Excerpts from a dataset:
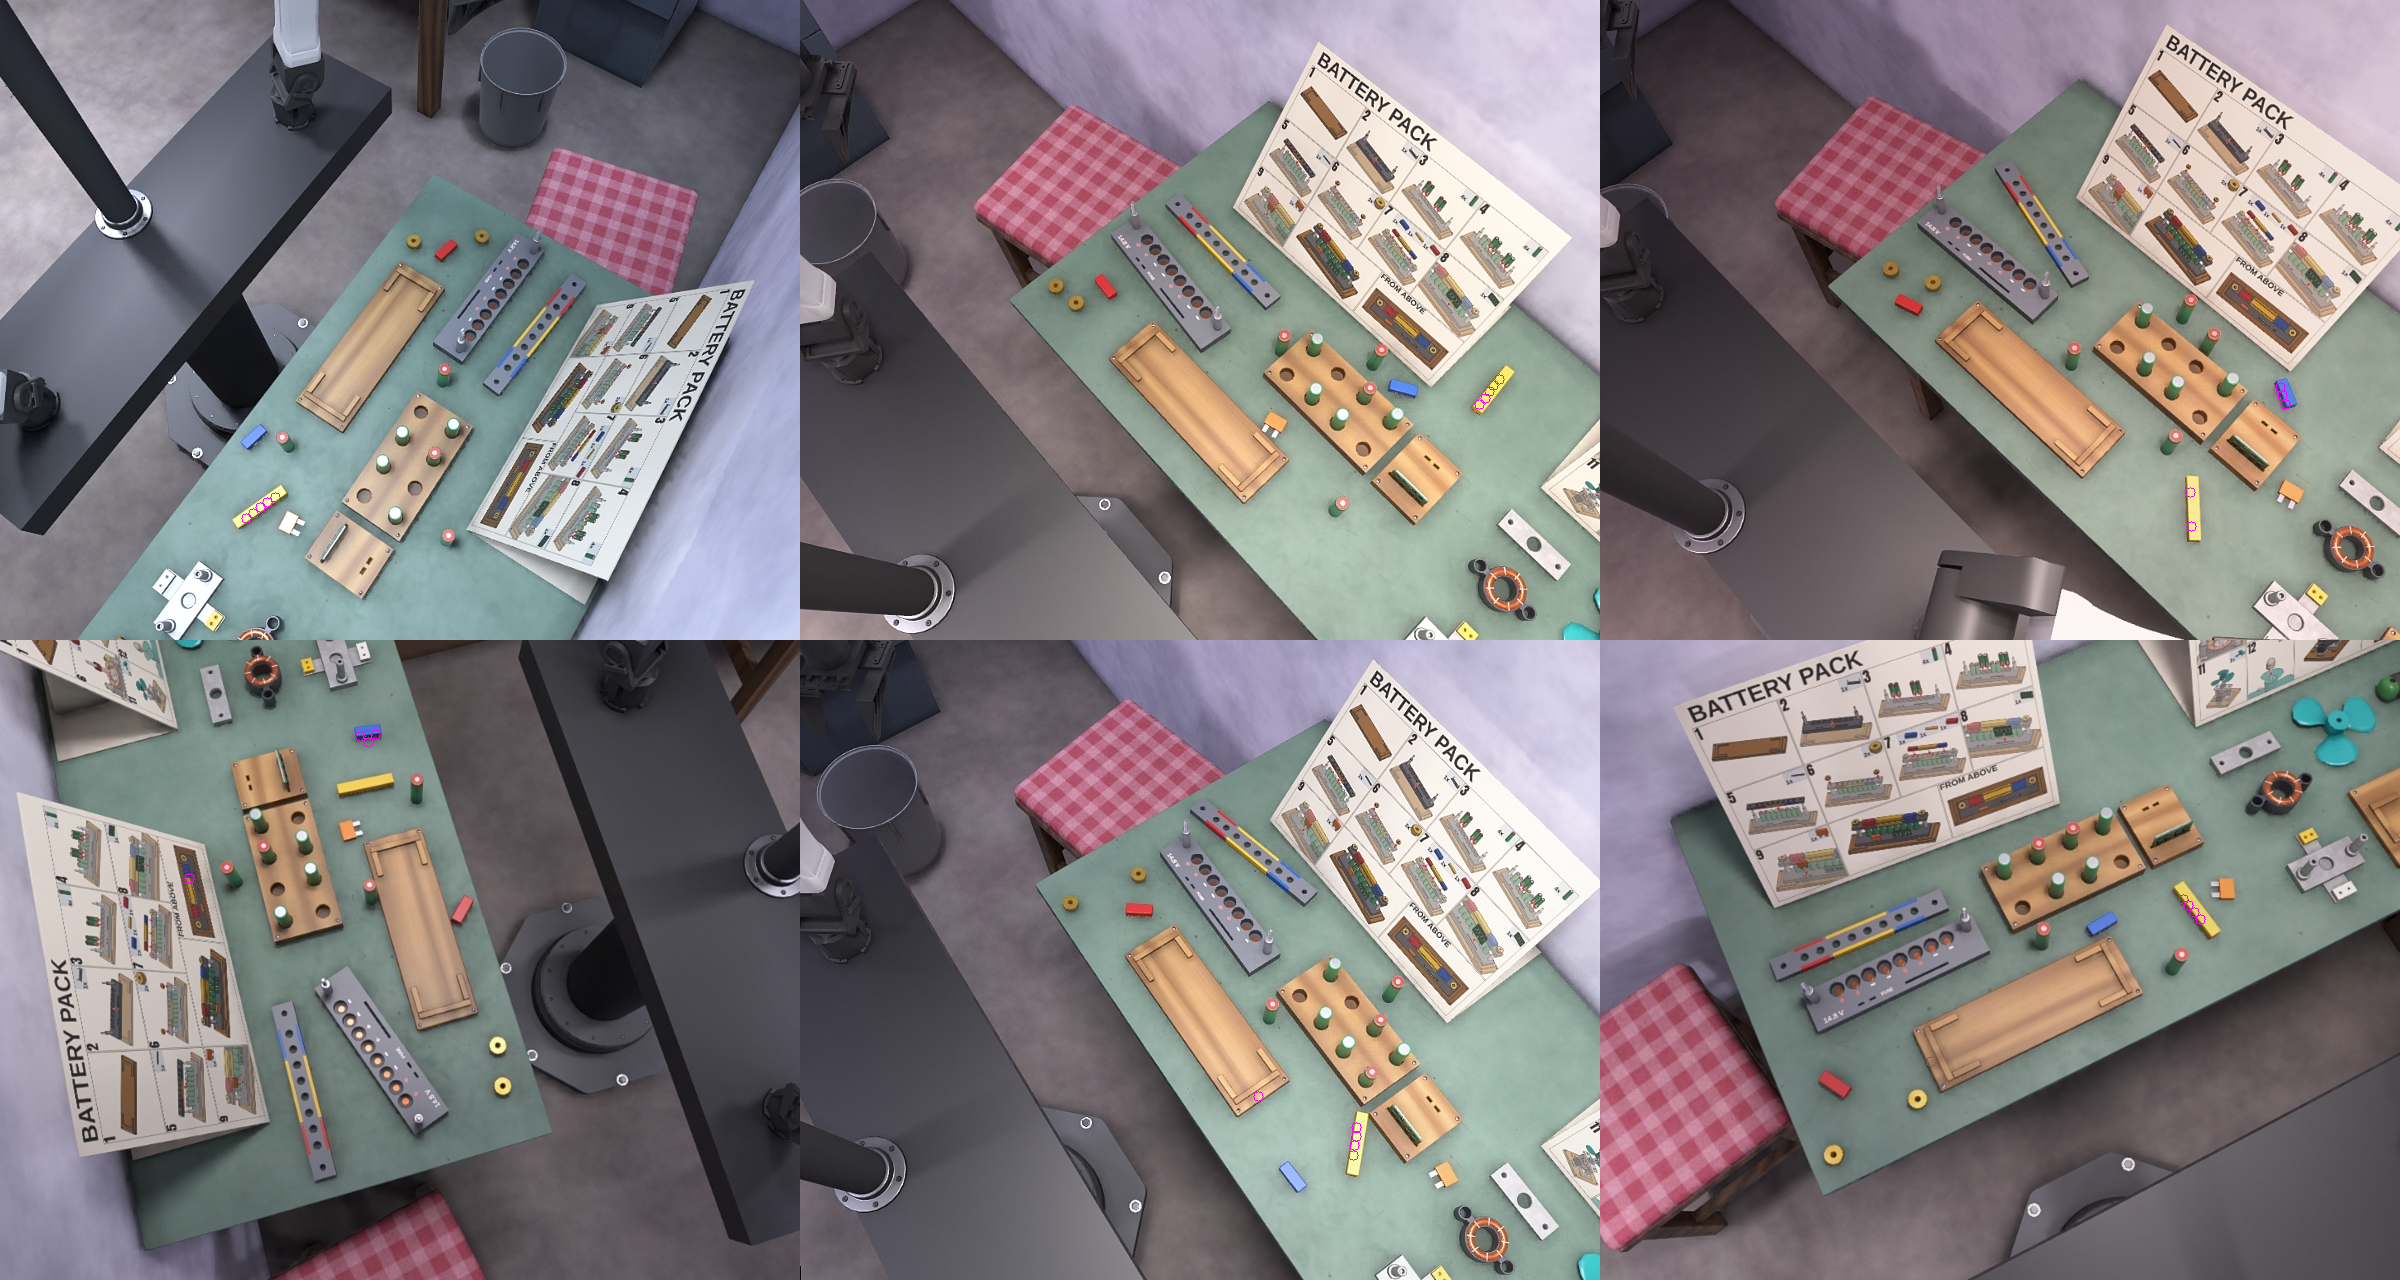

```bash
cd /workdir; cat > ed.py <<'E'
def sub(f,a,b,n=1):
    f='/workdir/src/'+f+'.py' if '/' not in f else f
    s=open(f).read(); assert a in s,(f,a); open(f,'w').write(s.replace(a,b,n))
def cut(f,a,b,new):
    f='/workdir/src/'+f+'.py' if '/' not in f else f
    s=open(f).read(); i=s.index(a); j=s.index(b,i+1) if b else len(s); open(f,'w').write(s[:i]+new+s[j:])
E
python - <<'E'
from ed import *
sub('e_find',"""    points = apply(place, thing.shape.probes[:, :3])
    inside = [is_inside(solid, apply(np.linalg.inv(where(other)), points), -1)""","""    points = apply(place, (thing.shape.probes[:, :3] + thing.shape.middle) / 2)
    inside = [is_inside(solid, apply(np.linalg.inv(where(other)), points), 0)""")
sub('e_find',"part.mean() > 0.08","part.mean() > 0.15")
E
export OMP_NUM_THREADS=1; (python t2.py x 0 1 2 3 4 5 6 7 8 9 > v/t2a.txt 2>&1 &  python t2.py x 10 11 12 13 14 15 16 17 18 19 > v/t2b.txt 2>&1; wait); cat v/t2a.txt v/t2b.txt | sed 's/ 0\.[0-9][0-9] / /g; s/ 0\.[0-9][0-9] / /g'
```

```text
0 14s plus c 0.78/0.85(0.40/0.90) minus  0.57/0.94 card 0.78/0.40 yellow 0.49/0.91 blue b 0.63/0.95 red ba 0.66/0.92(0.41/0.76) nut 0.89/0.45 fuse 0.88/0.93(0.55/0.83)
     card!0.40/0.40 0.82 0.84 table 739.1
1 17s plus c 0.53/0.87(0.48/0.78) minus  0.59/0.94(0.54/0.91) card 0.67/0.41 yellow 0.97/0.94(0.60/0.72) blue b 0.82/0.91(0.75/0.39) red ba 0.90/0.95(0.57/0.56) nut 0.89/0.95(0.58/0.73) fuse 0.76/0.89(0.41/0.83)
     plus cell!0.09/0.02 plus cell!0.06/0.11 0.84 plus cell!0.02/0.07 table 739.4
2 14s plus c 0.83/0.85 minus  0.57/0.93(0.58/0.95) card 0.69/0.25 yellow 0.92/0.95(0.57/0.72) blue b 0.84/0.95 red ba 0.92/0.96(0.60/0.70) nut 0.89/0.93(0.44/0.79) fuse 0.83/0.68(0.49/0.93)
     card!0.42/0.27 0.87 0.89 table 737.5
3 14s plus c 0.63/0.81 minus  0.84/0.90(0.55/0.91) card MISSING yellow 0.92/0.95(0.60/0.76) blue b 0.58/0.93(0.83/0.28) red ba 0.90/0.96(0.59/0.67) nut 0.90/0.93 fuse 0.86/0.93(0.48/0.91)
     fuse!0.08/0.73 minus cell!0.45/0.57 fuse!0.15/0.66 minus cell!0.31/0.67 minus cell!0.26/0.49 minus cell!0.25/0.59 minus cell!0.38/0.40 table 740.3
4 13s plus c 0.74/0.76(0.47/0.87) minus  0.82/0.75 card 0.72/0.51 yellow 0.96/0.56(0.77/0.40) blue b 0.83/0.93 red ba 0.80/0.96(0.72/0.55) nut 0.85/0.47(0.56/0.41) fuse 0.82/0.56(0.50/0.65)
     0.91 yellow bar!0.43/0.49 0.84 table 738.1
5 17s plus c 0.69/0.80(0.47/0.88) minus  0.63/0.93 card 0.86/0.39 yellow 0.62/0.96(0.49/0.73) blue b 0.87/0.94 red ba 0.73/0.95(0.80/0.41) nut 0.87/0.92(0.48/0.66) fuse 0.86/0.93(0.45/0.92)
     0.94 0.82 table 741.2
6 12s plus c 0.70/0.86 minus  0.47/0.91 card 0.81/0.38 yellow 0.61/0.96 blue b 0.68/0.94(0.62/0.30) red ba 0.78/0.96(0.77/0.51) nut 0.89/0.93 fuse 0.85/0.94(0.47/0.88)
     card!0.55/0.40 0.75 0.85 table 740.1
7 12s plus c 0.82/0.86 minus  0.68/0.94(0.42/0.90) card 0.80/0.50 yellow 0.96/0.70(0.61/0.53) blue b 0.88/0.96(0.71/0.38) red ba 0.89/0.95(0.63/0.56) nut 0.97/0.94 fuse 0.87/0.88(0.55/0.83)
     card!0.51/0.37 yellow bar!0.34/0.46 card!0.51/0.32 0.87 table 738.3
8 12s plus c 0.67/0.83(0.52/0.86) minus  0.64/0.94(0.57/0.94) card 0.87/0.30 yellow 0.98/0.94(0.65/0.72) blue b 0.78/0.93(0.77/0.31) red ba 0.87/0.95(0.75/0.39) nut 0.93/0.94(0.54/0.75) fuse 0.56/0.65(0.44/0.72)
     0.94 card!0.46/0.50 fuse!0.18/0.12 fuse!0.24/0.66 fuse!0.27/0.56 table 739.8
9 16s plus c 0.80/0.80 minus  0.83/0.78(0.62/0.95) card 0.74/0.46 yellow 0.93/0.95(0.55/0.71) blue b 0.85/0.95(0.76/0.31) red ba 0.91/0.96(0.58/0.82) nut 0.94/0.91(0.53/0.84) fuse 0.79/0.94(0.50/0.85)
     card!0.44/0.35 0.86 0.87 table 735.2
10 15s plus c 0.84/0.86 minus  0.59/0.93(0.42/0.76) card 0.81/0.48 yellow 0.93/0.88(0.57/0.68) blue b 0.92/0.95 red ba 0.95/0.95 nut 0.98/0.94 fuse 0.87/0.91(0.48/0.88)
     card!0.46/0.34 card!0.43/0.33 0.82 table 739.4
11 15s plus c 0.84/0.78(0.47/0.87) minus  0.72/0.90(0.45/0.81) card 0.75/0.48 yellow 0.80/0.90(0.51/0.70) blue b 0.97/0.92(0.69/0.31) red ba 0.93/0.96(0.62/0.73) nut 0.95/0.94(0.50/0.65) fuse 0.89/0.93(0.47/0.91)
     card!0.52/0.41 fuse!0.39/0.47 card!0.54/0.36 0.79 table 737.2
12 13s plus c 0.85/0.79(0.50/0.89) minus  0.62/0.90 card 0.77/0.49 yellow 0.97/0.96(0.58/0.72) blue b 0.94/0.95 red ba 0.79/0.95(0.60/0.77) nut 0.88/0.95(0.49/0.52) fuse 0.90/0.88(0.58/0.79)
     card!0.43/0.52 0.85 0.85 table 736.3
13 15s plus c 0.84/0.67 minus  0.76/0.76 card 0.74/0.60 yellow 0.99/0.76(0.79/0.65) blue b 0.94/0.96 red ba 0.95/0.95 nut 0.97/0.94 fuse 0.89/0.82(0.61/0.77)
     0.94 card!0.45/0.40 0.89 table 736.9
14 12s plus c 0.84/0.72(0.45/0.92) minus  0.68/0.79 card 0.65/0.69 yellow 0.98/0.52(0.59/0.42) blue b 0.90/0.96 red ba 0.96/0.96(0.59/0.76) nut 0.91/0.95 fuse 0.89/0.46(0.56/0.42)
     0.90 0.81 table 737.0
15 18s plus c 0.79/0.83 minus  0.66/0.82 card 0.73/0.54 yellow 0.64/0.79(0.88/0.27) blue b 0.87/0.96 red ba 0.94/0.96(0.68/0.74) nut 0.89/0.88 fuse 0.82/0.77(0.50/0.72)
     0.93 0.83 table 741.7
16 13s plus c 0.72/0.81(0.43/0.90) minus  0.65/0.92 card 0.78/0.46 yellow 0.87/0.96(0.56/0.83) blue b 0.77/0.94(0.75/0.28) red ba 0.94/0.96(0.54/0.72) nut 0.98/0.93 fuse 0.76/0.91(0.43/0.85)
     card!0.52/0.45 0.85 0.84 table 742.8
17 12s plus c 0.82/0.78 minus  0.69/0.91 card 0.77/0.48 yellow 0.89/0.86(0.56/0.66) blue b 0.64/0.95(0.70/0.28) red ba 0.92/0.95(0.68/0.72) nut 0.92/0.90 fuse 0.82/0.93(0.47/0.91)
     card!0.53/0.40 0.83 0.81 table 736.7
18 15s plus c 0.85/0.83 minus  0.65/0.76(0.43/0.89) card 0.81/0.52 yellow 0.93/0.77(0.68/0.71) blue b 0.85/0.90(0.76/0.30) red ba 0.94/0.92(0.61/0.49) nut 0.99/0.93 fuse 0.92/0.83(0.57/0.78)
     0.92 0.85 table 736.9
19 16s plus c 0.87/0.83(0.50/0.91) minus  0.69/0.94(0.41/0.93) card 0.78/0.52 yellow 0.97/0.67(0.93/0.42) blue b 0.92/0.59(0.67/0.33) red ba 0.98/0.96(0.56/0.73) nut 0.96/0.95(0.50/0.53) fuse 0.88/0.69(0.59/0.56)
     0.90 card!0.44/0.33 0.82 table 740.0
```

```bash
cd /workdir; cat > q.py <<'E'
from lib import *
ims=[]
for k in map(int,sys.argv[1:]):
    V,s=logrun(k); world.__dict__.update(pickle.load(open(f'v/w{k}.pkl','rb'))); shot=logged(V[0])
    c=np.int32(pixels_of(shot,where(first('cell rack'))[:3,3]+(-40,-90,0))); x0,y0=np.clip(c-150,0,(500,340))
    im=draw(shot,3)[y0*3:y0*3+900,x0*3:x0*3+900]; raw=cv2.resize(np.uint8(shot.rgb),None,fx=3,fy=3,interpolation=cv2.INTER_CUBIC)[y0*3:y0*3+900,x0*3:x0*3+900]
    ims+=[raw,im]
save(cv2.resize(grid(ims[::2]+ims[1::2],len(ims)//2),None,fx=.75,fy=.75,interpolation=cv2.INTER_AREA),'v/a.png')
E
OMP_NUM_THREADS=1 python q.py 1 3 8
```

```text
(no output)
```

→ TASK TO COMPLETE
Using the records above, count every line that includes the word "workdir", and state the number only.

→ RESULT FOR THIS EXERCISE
4